Mayor of Auburn
- In office January 6, 2007 – January 1, 2009
- Preceded by: Normand Guay
- Succeeded by: Dick Gleason

Member of the Maine Senate from the 21st district
- In office December 11, 1996 – April 10, 1998
- Preceded by: Georgette Berube
- Succeeded by: Georgette Berube

Mayor of Lewiston
- In office November 20, 1994 – December 10, 1998
- Preceded by: James Howaniec
- Succeeded by: Kaileigh Tara

Personal details
- Born: May 29, 1952 Newark, New Jersey, U.S.
- Died: September 30, 2020 (aged 68)
- Party: Independent
- Alma mater: Bates College
- Website: Jenkins for Governor

= John Jenkins (American politician) =

American politician (1952–2020)

John Jenkins (May 29, 1952 – September 30, 2020) was an American martial artist, motivational speaker, community organizer, and politician who served as the first African American Mayor of Lewiston, Maine from 1994 to 1998, a Member of the Maine Senate from 1996 to 1998 and the Mayor of Auburn, Maine from 2007 to 2009.

Born in Newark, New Jersey, Jenkins graduated from Bates College in 1974. While at college, he excelled in martial arts and upon graduating toured Japan competing in the Karate World Championships. He won the 1977 Championships in karate, and won three other mixed martial arts championships in karate and ju-jitsu.

He returned to Maine to work at his alma mater as director of housing in 1980 before formally entering politics in November 1993. His first political contestation was for the Mayor of Lewiston which he won with a 3 to 1 margin. Two years into his mayoral tenure, he ran and eventually unseated an incumbent legislator to become a member of the Maine Senate representing the 21st district. After a brief hiatus to become a business consultant and a motivational speaker, he entered the 2007 mayoral race for Auburn eventually winning it as a write-in candidate. He returned to business consulting after his term end in 2009.

On November 17, 2017, according to the Maine Ethics Commission, Jenkins announced his candidacy for the 2018 Maine gubernatorial election as a political Independent.

== Biography ==
John Jenkins was born Newark, New Jersey on May 29, 1952 becoming the youngest of three children. His youth was marked with an "abusive" and "violent" atmosphere. He has claimed that "stellar educational opportunities and a firm religious faith" helped him through difficult early years. His mother, a Christian Baptist, sent him to attend the American Friends Service Committee after high school which exposed him to a social program ran by Princeton University where he gained exposure to the benefits of a university education.

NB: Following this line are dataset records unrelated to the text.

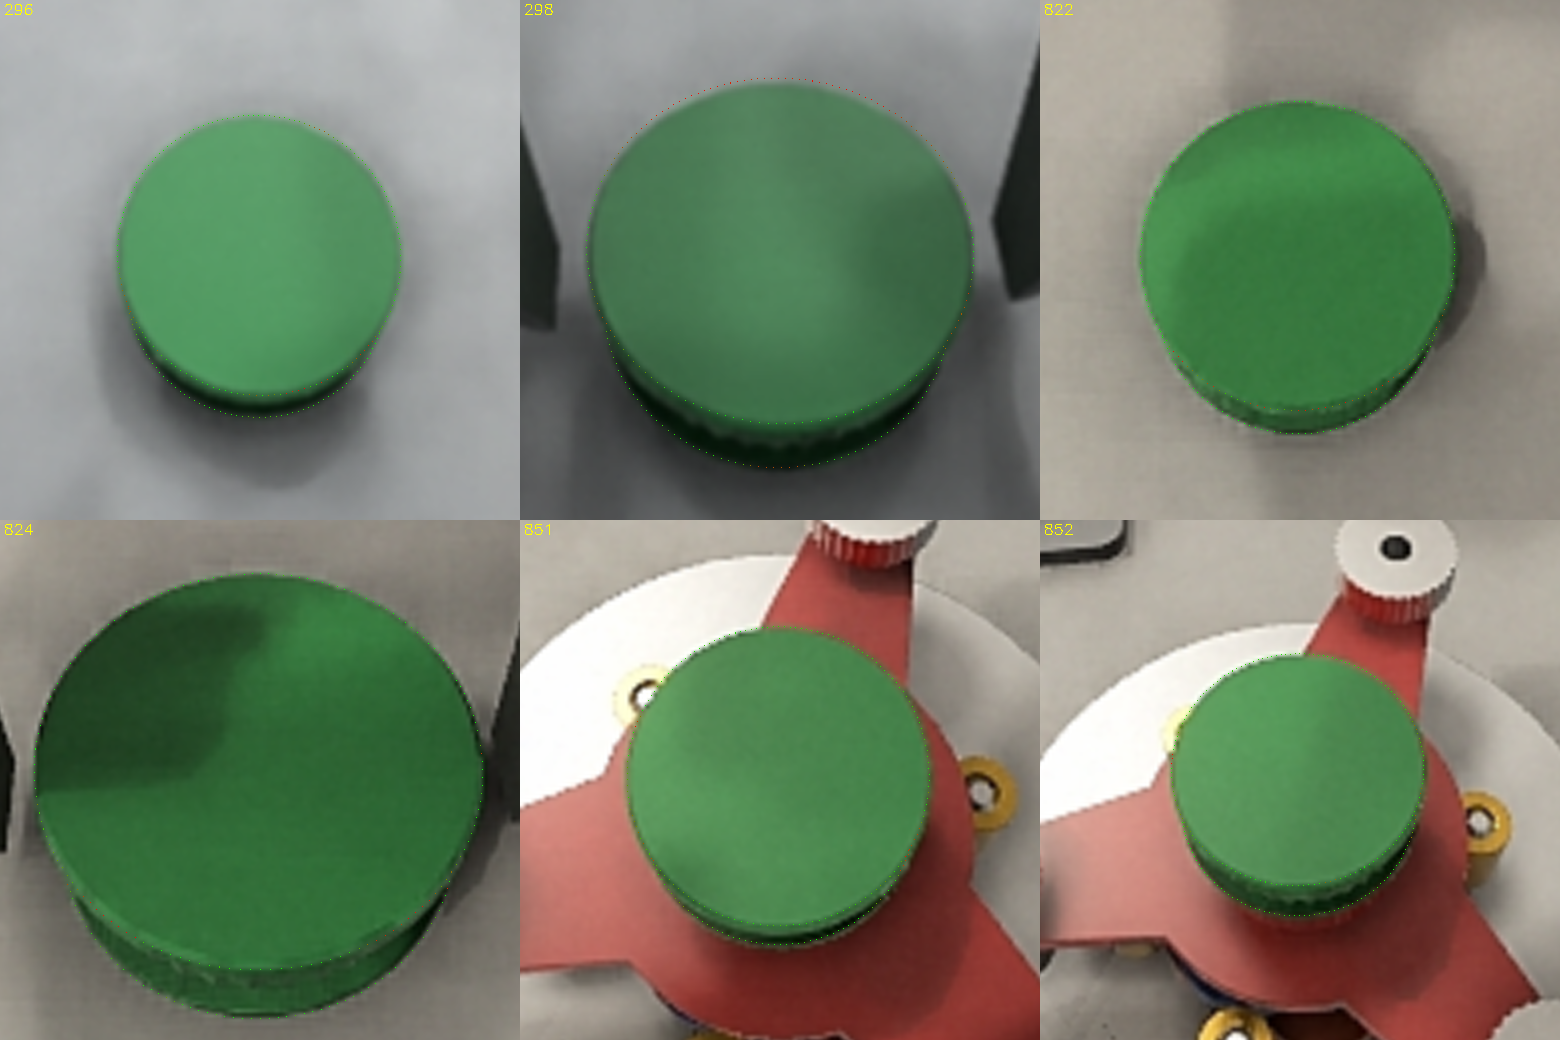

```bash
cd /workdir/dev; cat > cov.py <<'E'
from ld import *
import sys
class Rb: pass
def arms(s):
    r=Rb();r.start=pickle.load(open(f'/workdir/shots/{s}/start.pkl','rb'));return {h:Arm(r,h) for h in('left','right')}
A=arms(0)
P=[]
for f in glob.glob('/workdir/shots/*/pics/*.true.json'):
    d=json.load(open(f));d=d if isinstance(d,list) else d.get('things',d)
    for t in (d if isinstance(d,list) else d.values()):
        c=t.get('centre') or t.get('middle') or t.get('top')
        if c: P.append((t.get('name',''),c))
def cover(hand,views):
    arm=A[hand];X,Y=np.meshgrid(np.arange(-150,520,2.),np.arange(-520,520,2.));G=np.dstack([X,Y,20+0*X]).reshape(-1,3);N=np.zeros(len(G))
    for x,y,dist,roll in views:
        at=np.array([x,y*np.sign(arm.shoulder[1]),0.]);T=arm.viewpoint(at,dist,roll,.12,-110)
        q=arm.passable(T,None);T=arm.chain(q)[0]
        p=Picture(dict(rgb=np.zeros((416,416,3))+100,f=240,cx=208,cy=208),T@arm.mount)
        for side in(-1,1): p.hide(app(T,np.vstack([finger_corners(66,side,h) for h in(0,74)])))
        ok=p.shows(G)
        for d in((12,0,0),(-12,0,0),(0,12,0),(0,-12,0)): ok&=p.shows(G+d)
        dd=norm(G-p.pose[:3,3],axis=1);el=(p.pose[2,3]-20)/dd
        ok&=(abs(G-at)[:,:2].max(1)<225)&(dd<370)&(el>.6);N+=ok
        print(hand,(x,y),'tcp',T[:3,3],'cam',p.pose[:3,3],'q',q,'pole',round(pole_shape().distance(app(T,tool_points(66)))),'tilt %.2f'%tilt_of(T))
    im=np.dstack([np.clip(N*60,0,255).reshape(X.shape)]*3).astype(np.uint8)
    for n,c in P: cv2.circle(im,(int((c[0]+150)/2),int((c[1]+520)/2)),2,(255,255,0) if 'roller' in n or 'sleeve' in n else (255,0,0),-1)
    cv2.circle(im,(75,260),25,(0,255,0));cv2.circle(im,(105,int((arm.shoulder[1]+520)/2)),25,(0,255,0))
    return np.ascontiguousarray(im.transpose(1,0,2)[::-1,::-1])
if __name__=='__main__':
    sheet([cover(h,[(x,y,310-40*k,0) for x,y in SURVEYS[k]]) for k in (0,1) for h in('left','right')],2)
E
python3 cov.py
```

In 1970, he enrolled in Bates College, and despite the college's reputation for educating students from "upper middle or affluent backgrounds" who "distanced themselves [from the middle class]" he founded the Afro-American Society. He graduated from the college with a B.A. in psychology in 1974.

While at college, he excelled in martial arts and upon graduating toured Japan competing in the Karate World Championships. He won the 1977 Championships in karate, and won three other mixed martial arts championships in karate and ju-jitsu.

Jenkins died from an undisclosed illness on September 30, 2020.

== Political career ==

=== Mayoralty of Lewiston ===
After serving as the director of housing for Bates College, he announced that he was running for the Mayoralty of Lewiston, Maine in November 1993. He won the election with a margin of 3 to 1. He expanded the city's economy by encouraging domestic direct investment by international businesses. Jenkins was also instrumental in establishing trade and urban partnerships with neighboring towns in Maine. By 1995, the city's economy saw unemployment rates decrease yielding "one of the healthiest economies in [the state]."

==== As adjoining State Senator ====
Two years into his mayoral tenure in 1995, he ran and eventually unseated an incumbent legislator to become a member of the Maine Senate representing the 21st district. He was the first African American to hold the position. The campaign for the Maine Senate was "filled with personal attacks and racial overtones" departing from his previous campaign strategies and reception. After finishing his terms as mayor of Lewiston and state senator he took a hiatus from politics to become a business consultant and motivational speaker.

=== Mayor of Auburn ===
After returning from his hiatus, Jenkins ran, as a write-in candidate, and won the Auburn mayoralty.

== Subsequent political activities ==
In August 2010, Jenkins announced his write-in candidacy for the 2010 Maine gubernatorial election after the current incumbent governor, John Baldacci, was term-limited. As an unregistered contender he competed directly with the Independent candidate Eliot R. Cutler, Democrat Libby Mitchell, and Republican Paul LePage. Through a plurality, Paul LePage was elected governor over the other candidates.

On September 1, 2017, it was announced that Jenkins was interested in launching an exploratory campaign for the 2018 Maine gubernatorial election. He announced he would be running as a political Independent given that everything "falls in place." He would be Maine's first African-American governor, if elected. In November 2017, he filed papers with the Maine Ethics Commission formally announcing his candidacy.